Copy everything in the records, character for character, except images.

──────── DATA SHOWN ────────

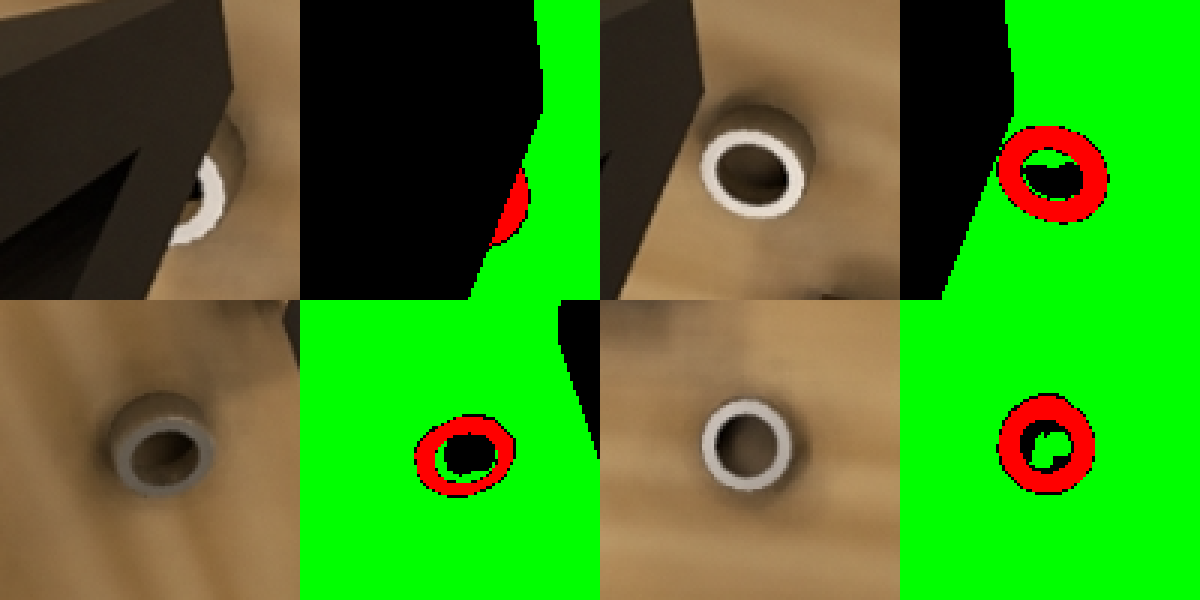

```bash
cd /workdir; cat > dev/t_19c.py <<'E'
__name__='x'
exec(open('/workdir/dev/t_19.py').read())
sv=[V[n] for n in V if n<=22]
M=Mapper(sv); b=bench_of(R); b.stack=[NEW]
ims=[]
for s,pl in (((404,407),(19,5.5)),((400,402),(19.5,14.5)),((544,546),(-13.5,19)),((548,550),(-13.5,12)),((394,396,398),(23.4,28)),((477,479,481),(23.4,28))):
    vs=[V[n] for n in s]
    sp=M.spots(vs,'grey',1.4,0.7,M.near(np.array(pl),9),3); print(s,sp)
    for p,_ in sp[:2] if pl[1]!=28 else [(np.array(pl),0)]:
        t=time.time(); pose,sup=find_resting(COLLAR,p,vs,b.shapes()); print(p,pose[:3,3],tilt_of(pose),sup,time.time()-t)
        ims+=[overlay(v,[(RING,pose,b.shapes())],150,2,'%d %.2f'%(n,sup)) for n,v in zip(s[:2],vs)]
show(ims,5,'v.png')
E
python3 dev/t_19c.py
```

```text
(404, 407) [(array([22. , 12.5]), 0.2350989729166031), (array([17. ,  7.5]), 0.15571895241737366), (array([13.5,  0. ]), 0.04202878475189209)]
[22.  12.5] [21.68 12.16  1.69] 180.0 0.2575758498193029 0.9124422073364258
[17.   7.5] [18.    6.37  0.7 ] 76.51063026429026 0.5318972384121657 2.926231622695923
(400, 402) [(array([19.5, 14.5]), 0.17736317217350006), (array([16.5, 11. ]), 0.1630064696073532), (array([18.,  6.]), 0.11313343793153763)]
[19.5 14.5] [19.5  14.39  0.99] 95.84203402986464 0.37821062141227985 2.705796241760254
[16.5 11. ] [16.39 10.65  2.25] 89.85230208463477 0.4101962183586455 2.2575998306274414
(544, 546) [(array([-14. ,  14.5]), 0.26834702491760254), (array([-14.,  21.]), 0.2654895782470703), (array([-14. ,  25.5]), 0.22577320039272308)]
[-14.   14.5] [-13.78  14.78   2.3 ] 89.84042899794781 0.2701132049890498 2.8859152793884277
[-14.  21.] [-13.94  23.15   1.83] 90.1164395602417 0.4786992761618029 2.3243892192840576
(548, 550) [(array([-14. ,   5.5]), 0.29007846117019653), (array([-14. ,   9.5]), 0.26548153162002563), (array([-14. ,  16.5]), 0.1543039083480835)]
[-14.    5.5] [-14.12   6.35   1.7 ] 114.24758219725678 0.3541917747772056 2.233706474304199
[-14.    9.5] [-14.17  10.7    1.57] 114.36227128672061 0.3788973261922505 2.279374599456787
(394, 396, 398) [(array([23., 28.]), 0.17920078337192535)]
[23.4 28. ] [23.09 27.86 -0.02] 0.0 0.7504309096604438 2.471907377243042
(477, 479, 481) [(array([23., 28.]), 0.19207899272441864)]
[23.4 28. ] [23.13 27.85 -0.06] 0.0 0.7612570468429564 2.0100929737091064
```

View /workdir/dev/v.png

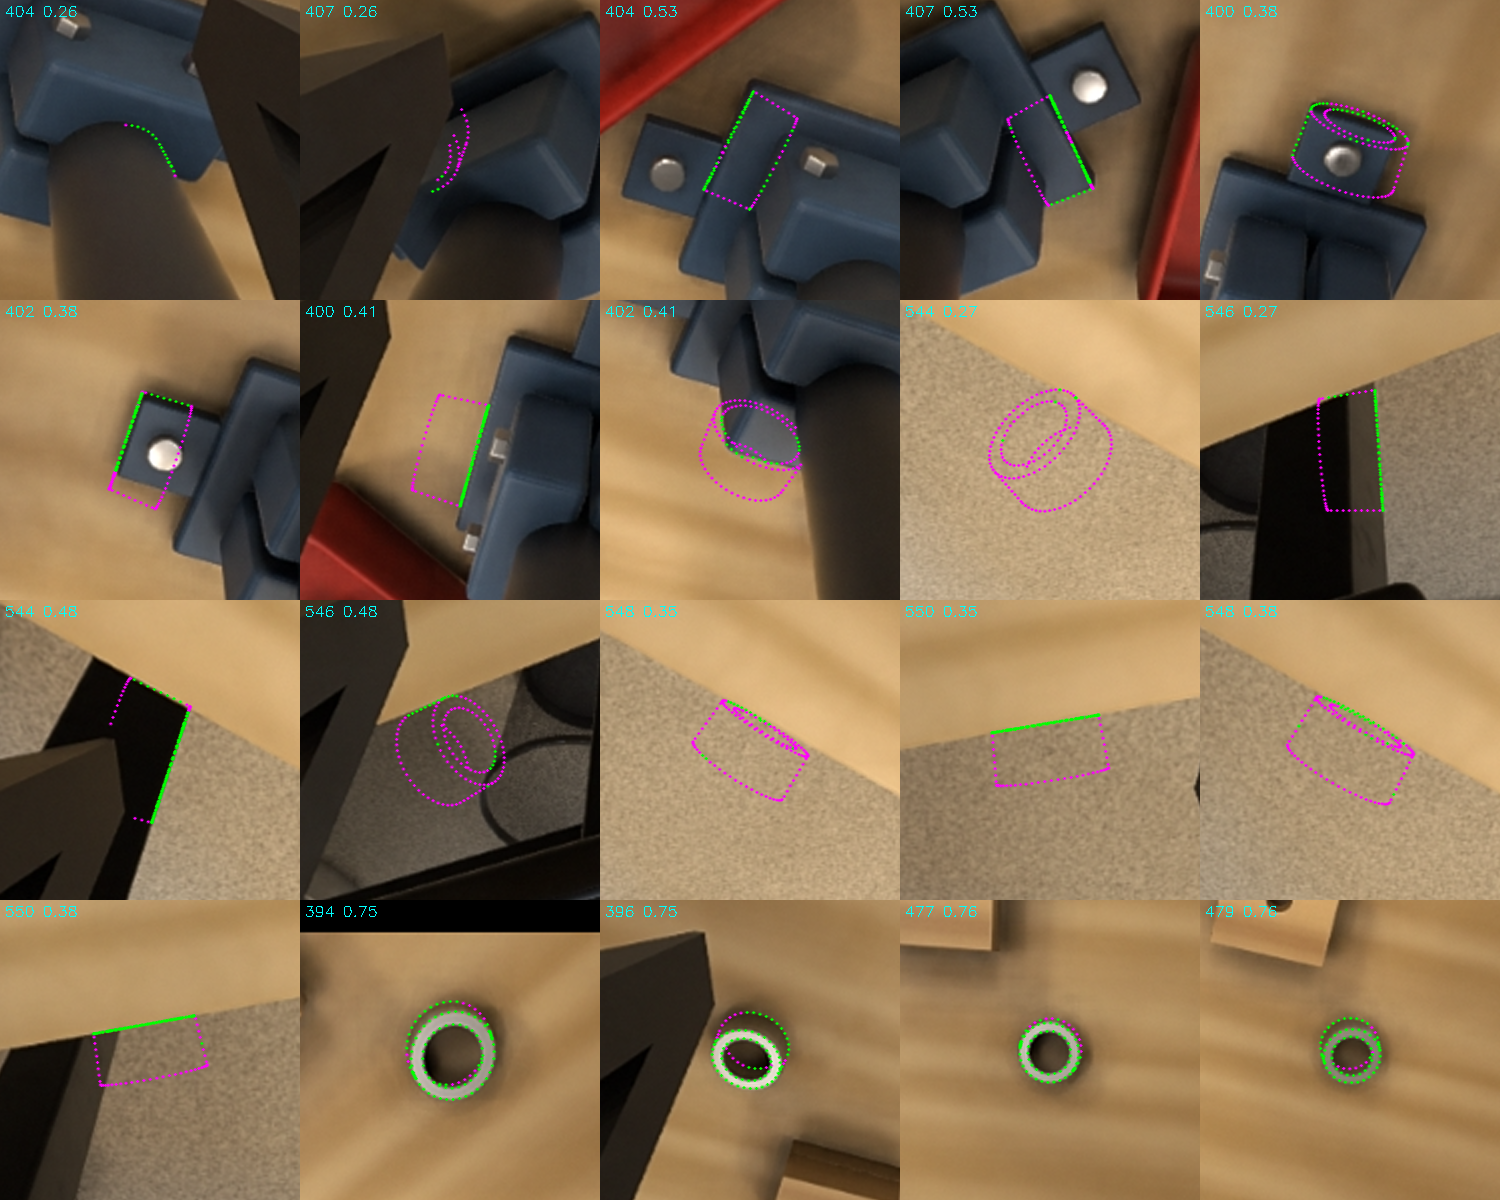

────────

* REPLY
```bash
cd /workdir; cat > dev/t_19c.py <<'E'
__name__='x'
exec(open('/workdir/dev/t_19.py').read())
sv=[V[n] for n in V if n<=22]
M=Mapper(sv); b=bench_of(R); b.stack=[NEW]
ims=[]
for s,pl in (((404,407),(19,5.5)),((400,402),(19.5,14.5)),((544,546),(-13.5,19)),((548,550),(-13.5,12)),((394,396,398),(23.4,28)),((477,479,481),(23.4,28))):
    vs=[V[n] for n in s]
    sp=M.spots(vs,'grey',1.4,0.7,M.near(np.array(pl),9),3); print(s,sp)
    for p,_ in sp[:2] if pl[1]!=28 else [(np.array(pl),0)]:
        t=time.time(); pose,sup=find_resting(COLLAR,p,vs,b.shapes()); print(p,pose[:3,3],tilt_of(pose),sup,time.time()-t)
        ims+=[overlay(v,[(RING,pose,b.shapes())],150,2,'%d %.2f'%(n,sup)) for n,v in zip(s[:2],vs)]
show(ims,5,'v.png')
E
python3 dev/t_19c.py
```

```text
(404, 407) [(array([22. , 12.5]), 0.2350989729166031), (array([17. ,  7.5]), 0.15571895241737366), (array([13.5,  0. ]), 0.04202878475189209)]
[22.  12.5] [21.68 12.16  1.69] 180.0 0.2575758498193029 0.9124422073364258
[17.   7.5] [18.    6.37  0.7 ] 76.51063026429026 0.5318972384121657 2.926231622695923
(400, 402) [(array([19.5, 14.5]), 0.17736317217350006), (array([16.5, 11. ]), 0.1630064696073532), (array([18.,  6.]), 0.11313343793153763)]
[19.5 14.5] [19.5  14.39  0.99] 95.84203402986464 0.37821062141227985 2.705796241760254
[16.5 11. ] [16.39 10.65  2.25] 89.85230208463477 0.4101962183586455 2.2575998306274414
(544, 546) [(array([-14. ,  14.5]), 0.26834702491760254), (array([-14.,  21.]), 0.2654895782470703), (array([-14. ,  25.5]), 0.22577320039272308)]
[-14.   14.5] [-13.78  14.78   2.3 ] 89.84042899794781 0.2701132049890498 2.8859152793884277
[-14.  21.] [-13.94  23.15   1.83] 90.1164395602417 0.4786992761618029 2.3243892192840576
(548, 550) [(array([-14. ,   5.5]), 0.29007846117019653), (array([-14. ,   9.5]), 0.26548153162002563), (array([-14. ,  16.5]), 0.1543039083480835)]
[-14.    5.5] [-14.12   6.35   1.7 ] 114.24758219725678 0.3541917747772056 2.233706474304199
[-14.    9.5] [-14.17  10.7    1.57] 114.36227128672061 0.3788973261922505 2.279374599456787
(394, 396, 398) [(array([23., 28.]), 0.17920078337192535)]
[23.4 28. ] [23.09 27.86 -0.02] 0.0 0.7504309096604438 2.471907377243042
(477, 479, 481) [(array([23., 28.]), 0.19207899272441864)]
[23.4 28. ] [23.13 27.85 -0.06] 0.0 0.7612570468429564 2.0100929737091064
```

View /workdir/dev/v.png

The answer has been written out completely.